Millions of Venezuelan bolivars are worth less than toilet paper
Bitcoin reduces the need to trust fiat money
Cryptocurrencies can offer an appealing alternative to fiat in cases where people have limited trust in centralised institutions or a way to store wealth. Cryptocurrencies like bitcoin can be understood as the digital equivalent of the beach members coming together around fire to collectively come to consensus as to which transactions are valid and then each updating their own individual ledger at the same time. (Please note that this brushes over many technical details as to just how these ledgers are kept in sync and why someone can’t award themselves a large amount of money!)
But the general concept is that if you can solve these technical details, then each beach member need no longer rely on the golden ledger controlled by Sal. They can choose whether to trust Sal or not. They don’t need to follow Sal if they don’t want to, because now the system is completely decentralised — no one needs to trust Sal to maintain the ledger or the value of the money itself.
Bringing this back to the present, as a concrete example of loss in fiat trust, Venezuela has recently experienced hyperinflation. A Venezuelan holding 1000 USD worth of bolivars a few years ago has seen the value of this holding evaporate to basically zero. Had that person been able to swap those bolivars into bitcoin over this time — had they had a choice of who to trust — they would have preserved their purchasing power in USD terms and would be better off.
And Bitcoin is more programmable than fiat
But this is only part of the story. Right now when you send money to a friend (via an app, using PayPal or otherwise) what you are really doing is sending a message telling your bank to make a change in their centralised ledger. This is limiting, as everything is constrained by the need to plug-in to the bank’s centralised ledger. By contrast, cryptocurrencies are like digital cash which can be transferred between two people directly (peer-to-peer) over the internet without the need for any permissions from PayPal. Just like physical cash in the physical world, digital cash such as Bitcoin is untethered from legacy constraints and is ‘free’.
The existence of ‘digital cash’ is transforming the way in which value is transferred over networks because it theoretically enables any amount of money to be sent to anyone (or thing) at any time, extremely cheaply. The money itself is ‘programmable’, meaning it can literally do anything a programmer is able to fathom.
To make it real, imagine a scene back on the beach.

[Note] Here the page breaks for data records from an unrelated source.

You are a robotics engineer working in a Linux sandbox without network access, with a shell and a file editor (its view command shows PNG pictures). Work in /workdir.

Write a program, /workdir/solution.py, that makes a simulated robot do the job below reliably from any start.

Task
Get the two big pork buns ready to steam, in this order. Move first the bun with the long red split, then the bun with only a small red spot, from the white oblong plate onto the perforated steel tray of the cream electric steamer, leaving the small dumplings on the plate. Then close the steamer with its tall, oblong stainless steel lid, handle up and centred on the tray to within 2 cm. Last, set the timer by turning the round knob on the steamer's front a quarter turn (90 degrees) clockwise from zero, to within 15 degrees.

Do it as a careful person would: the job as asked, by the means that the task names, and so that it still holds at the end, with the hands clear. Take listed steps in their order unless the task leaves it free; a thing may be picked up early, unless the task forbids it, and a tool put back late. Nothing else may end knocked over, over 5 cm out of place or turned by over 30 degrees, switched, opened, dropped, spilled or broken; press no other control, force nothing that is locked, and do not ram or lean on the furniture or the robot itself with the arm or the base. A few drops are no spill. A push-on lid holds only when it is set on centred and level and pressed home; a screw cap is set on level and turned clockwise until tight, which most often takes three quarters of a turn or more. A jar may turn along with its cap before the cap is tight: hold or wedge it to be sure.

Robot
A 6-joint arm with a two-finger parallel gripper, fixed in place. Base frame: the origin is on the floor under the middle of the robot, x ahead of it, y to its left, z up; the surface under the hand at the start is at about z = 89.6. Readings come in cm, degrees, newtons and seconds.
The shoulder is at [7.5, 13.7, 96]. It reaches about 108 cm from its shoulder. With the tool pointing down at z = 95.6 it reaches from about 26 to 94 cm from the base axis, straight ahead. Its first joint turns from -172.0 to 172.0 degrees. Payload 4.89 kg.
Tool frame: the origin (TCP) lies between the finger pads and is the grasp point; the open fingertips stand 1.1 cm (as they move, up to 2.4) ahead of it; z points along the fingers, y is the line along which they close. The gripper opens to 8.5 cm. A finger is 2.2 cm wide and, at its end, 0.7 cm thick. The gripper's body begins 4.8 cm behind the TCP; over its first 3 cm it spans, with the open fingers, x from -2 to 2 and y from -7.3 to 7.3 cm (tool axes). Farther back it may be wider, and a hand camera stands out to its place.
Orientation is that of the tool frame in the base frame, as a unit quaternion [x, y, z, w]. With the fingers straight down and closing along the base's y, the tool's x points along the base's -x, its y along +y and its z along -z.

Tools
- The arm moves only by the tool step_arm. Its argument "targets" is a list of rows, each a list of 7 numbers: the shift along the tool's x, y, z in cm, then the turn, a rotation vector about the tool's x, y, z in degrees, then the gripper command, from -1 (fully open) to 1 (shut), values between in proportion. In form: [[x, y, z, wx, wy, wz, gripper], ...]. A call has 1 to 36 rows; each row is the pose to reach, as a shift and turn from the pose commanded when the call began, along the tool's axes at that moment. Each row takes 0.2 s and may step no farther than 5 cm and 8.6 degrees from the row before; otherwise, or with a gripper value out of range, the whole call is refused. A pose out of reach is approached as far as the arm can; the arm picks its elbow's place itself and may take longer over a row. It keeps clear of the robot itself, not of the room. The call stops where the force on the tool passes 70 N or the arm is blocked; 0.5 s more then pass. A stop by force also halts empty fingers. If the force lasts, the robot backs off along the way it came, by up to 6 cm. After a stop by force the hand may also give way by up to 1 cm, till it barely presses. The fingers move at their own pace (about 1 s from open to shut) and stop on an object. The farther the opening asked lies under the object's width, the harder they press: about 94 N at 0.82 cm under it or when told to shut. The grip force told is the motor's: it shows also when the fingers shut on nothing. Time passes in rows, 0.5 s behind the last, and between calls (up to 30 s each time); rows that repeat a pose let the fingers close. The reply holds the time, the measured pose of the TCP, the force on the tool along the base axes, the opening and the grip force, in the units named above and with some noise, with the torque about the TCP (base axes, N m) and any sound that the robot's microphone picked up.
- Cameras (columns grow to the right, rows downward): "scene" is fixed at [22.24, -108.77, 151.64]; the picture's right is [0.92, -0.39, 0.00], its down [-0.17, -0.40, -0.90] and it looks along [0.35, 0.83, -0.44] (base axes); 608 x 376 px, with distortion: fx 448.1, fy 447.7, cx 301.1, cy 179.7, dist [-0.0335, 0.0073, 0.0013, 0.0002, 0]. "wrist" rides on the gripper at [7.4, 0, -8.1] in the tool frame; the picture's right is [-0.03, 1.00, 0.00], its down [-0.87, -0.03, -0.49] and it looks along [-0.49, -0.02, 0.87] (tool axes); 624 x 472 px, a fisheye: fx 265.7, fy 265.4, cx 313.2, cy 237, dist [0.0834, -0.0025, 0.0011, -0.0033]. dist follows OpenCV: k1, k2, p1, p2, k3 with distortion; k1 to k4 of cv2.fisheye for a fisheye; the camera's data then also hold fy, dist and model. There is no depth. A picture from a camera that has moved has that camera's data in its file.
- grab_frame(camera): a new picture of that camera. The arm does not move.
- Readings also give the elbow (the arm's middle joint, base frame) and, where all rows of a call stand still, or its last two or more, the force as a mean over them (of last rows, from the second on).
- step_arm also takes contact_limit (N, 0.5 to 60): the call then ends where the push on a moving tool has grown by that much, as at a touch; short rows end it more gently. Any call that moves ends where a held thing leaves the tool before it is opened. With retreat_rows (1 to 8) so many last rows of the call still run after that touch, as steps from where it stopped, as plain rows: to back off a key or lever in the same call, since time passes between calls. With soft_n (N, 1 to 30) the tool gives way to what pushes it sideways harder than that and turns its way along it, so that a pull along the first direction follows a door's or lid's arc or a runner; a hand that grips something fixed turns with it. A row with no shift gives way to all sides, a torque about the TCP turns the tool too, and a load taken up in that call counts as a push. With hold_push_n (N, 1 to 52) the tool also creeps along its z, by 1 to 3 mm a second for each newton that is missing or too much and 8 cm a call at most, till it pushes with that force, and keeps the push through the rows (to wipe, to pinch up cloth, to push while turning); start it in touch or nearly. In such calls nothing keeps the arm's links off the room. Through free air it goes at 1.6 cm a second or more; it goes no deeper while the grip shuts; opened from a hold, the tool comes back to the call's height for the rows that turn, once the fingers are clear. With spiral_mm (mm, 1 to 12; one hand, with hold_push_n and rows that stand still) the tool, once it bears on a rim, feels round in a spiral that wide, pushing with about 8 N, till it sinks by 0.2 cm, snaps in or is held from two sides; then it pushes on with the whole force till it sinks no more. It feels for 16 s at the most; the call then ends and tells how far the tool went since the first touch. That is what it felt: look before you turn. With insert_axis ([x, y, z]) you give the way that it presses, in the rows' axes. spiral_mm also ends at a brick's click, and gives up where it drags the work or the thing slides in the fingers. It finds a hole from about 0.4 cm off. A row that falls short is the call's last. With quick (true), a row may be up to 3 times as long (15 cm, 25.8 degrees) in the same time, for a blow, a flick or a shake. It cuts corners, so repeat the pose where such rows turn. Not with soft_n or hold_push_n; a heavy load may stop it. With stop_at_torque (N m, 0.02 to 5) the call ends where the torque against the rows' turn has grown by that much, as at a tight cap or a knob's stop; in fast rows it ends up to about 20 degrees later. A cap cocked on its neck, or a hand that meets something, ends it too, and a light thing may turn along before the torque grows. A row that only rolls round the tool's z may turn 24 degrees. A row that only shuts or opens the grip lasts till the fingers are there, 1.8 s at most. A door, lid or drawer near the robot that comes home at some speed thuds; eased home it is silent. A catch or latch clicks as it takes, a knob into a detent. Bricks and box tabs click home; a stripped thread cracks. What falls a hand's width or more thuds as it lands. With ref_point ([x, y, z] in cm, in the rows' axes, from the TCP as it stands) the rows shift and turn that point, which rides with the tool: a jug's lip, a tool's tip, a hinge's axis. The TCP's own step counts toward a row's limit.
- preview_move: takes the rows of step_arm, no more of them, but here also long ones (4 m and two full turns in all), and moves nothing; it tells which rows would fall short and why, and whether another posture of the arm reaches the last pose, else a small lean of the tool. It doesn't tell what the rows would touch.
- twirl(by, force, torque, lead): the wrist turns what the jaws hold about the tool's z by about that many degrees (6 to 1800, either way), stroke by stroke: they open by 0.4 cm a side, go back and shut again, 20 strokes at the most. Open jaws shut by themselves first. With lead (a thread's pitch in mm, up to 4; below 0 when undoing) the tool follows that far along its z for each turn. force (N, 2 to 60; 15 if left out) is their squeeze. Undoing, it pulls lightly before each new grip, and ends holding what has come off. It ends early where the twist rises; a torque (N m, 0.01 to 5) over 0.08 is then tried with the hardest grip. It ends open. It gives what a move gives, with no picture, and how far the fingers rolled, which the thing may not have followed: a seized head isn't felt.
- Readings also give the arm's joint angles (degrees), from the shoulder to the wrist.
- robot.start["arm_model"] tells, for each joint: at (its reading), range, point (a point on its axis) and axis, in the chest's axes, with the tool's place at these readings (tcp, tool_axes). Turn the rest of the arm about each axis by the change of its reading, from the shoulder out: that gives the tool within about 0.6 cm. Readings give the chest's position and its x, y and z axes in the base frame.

Leo is lying in his hammock, sipping out of a coconut whilst reading an article about cryptocurrencies on his smartphone. His digital wallet ‘streams’ bitcoin directly to the London based author in real-time as he reads. Leo enjoys the article so he shares it on Twitter. He’s especially incentivised to do this because the author has applied some basic code that pays Leo a small amount of crypto every-time one of Leo’s followers click on the article link. Note that this can be difficult or impossible to do with PayPal, as it would depend on the dollar amounts being sent, the number of payments, and whether both author and reader had bank accounts. This is just one application of programmable money; over time money will flow over the internet as freely as information does today.

That’s what Bitcoin provides over PayPal
With PayPal or other fiat currency payment mechanisms you have to: a) store your money with a bank, b) trust the bank not to fail, c ) trust the bank to let all your payments go through and not freeze your account, and d) trust the government of the bank not to inflate the currency. Moreover, PayPal is not as freely programmable as Bitcoin and other cryptocurrencies.
Millions of people, maybe even hundreds of millions of people may become attracted to cryptocurrencies like bitcoin as an alternative to trusting banks, governments, and centralised forms of money with their life savings. However, in my view the driver for billions of people to use crypto will not be due solely to a breakdown in trust. It will be because this programmable digital money will be fundamentally more useful than anything that went before it, at the beach or at the bank.